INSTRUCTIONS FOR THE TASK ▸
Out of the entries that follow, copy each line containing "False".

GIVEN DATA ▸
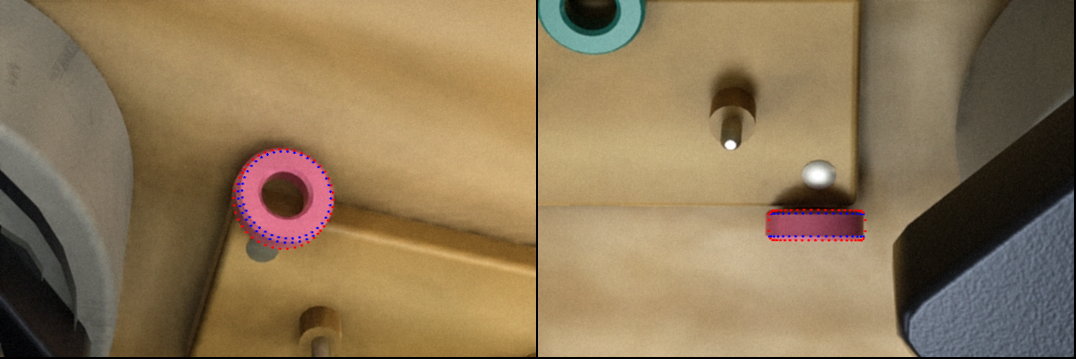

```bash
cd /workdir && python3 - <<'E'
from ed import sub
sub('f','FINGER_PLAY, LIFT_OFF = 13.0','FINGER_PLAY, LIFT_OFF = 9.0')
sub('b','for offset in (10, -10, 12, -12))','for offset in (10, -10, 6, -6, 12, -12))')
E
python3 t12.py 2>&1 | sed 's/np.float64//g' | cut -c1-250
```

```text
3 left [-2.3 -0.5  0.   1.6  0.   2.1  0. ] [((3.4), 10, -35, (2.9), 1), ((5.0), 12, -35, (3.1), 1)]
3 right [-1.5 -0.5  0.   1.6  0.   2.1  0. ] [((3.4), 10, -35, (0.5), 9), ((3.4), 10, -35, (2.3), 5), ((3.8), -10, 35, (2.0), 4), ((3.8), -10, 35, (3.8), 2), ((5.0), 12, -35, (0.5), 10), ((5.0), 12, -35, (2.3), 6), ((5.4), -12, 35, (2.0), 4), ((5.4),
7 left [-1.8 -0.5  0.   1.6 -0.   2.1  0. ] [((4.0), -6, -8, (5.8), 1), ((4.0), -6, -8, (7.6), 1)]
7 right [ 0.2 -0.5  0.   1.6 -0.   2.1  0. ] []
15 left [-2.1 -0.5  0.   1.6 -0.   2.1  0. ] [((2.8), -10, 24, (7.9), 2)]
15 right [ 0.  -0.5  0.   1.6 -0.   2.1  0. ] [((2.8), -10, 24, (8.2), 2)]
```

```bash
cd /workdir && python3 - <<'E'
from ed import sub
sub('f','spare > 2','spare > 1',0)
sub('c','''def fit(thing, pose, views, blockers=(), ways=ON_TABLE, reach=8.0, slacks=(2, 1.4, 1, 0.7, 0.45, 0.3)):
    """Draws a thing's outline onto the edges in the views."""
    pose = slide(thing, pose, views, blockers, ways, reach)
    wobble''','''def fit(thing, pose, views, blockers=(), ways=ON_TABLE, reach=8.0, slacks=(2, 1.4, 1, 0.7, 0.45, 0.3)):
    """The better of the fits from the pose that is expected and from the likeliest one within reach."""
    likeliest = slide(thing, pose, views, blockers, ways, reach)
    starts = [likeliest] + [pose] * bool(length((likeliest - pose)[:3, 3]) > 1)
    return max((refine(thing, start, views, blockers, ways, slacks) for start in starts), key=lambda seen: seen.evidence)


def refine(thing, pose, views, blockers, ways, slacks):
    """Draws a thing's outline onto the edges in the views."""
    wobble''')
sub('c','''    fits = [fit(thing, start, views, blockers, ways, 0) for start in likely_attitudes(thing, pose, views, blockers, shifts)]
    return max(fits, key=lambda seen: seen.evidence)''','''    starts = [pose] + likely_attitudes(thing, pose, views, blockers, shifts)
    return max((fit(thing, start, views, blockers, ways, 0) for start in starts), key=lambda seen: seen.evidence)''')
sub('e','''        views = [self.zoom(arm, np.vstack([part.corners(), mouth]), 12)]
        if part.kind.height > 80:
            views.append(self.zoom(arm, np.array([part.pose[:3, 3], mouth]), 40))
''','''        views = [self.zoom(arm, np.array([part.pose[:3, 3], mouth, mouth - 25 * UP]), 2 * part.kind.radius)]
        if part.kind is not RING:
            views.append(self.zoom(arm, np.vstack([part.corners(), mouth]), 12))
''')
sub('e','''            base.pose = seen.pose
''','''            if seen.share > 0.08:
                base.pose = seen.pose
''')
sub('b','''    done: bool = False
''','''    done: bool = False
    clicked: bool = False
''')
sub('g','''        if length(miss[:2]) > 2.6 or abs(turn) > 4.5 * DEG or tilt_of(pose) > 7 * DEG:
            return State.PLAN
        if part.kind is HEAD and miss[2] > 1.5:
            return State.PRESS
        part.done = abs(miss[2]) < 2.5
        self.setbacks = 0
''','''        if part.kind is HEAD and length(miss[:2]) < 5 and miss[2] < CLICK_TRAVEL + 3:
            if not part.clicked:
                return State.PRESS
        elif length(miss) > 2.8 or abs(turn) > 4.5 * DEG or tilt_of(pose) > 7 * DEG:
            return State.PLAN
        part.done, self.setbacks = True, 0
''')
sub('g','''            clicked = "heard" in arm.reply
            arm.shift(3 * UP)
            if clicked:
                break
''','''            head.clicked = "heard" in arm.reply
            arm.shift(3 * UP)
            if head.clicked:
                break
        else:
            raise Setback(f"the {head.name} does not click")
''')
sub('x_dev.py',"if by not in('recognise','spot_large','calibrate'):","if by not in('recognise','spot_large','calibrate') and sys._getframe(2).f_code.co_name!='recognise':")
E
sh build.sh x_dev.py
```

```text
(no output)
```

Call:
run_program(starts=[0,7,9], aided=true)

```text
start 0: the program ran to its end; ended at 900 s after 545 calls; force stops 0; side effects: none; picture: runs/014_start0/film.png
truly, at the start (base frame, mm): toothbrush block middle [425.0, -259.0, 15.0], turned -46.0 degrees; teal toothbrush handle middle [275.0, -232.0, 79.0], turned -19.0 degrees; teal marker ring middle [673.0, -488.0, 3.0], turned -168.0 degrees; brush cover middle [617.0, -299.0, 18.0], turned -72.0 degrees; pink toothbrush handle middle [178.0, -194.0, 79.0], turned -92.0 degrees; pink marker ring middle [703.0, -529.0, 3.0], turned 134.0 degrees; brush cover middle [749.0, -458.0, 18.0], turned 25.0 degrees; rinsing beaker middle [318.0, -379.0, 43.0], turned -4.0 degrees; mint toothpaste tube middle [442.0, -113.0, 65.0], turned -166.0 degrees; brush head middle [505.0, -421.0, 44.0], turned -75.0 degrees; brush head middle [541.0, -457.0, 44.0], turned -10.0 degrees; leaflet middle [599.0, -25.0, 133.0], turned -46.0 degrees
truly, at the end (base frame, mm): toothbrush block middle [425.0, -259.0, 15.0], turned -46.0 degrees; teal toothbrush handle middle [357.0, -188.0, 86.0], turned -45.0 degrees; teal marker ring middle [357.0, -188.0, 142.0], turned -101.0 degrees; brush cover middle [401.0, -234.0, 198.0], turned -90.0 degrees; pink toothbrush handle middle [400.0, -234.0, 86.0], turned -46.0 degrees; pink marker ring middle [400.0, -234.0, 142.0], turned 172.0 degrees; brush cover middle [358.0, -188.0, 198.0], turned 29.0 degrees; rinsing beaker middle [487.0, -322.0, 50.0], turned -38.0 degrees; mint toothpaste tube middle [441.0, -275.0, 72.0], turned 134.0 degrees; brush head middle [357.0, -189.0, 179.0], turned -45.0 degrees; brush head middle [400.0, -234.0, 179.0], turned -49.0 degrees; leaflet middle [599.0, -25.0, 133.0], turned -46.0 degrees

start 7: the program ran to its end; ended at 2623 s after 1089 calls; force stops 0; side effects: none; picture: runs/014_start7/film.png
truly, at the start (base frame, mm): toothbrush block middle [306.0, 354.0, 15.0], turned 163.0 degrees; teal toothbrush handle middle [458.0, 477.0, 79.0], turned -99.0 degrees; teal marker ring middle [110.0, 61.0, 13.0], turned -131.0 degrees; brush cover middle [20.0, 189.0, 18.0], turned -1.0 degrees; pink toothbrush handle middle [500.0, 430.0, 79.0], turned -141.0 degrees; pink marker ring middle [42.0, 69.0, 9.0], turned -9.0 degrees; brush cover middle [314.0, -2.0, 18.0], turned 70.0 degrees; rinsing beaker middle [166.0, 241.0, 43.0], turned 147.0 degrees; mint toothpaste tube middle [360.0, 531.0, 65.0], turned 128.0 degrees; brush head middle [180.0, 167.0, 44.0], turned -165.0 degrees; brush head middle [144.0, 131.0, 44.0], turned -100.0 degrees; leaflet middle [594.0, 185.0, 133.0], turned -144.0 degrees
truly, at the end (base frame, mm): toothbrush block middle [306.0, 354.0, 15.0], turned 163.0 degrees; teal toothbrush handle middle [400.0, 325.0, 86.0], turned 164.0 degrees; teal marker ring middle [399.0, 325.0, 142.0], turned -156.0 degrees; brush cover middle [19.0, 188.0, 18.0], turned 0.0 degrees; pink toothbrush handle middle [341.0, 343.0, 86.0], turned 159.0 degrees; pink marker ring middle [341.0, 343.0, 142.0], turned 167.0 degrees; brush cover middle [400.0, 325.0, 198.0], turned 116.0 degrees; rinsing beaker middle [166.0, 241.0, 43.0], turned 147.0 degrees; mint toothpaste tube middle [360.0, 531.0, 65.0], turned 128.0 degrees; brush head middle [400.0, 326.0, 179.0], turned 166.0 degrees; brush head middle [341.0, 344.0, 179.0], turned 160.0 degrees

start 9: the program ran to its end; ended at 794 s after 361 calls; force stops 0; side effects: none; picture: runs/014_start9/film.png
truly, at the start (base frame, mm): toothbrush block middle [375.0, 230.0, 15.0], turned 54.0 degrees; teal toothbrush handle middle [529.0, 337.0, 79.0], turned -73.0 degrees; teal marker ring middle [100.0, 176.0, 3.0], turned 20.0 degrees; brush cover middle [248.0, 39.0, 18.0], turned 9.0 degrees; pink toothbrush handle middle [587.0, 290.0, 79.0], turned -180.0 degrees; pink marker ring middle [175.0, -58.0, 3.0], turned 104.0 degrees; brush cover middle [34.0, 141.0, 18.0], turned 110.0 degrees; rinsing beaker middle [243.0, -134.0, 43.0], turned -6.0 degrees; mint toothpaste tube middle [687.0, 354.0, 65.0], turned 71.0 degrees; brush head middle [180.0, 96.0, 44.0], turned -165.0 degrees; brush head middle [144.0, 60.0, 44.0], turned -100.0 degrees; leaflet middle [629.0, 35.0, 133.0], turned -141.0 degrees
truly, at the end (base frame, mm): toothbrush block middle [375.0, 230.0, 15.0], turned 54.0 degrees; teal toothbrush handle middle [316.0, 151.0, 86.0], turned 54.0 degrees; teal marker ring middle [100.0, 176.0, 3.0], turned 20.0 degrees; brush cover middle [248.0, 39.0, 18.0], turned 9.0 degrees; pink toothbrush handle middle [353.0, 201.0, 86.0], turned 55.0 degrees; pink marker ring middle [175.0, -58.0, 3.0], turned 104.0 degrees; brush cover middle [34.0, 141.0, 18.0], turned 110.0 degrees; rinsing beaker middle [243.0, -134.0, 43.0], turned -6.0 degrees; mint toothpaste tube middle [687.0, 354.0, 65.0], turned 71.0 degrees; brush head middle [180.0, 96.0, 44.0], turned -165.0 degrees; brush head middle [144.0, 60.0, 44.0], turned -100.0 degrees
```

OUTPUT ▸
sub('b','''    done: bool = False
''','''    done: bool = False
    clicked: bool = False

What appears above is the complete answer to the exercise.